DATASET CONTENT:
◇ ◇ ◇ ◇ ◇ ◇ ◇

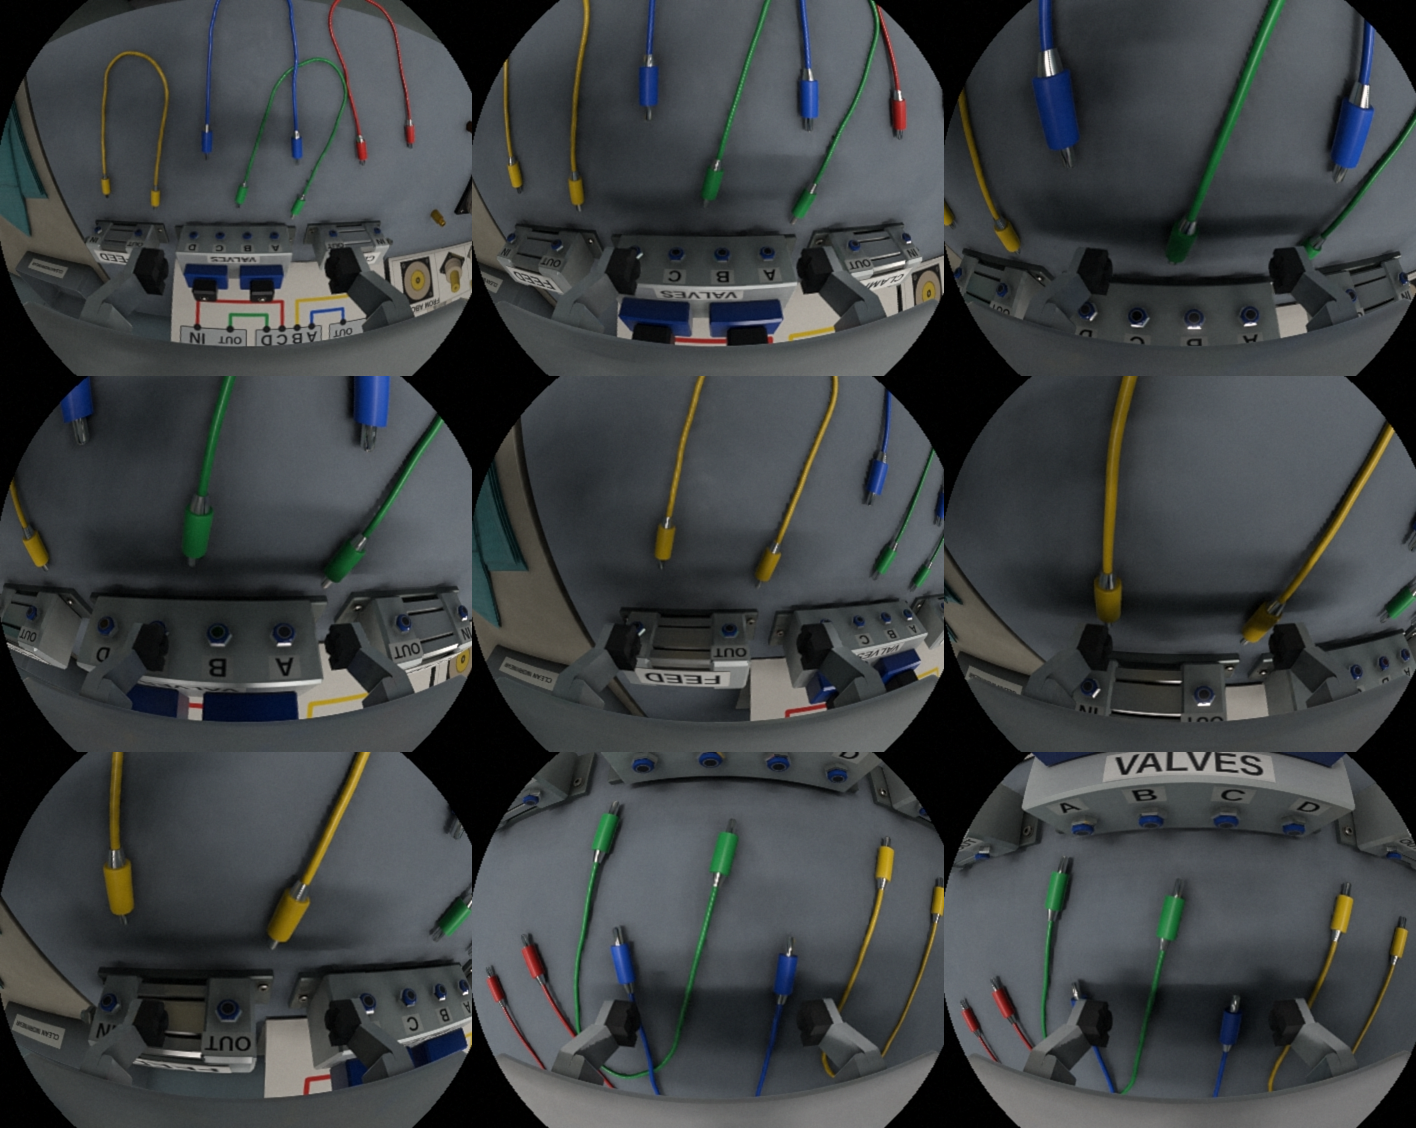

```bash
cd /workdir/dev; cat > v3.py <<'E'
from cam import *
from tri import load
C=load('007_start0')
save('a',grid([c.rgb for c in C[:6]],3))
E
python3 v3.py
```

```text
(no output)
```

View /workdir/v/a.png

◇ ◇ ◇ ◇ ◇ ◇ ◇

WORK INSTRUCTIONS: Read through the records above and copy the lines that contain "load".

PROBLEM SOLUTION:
from tri import load
C=load('007_start0')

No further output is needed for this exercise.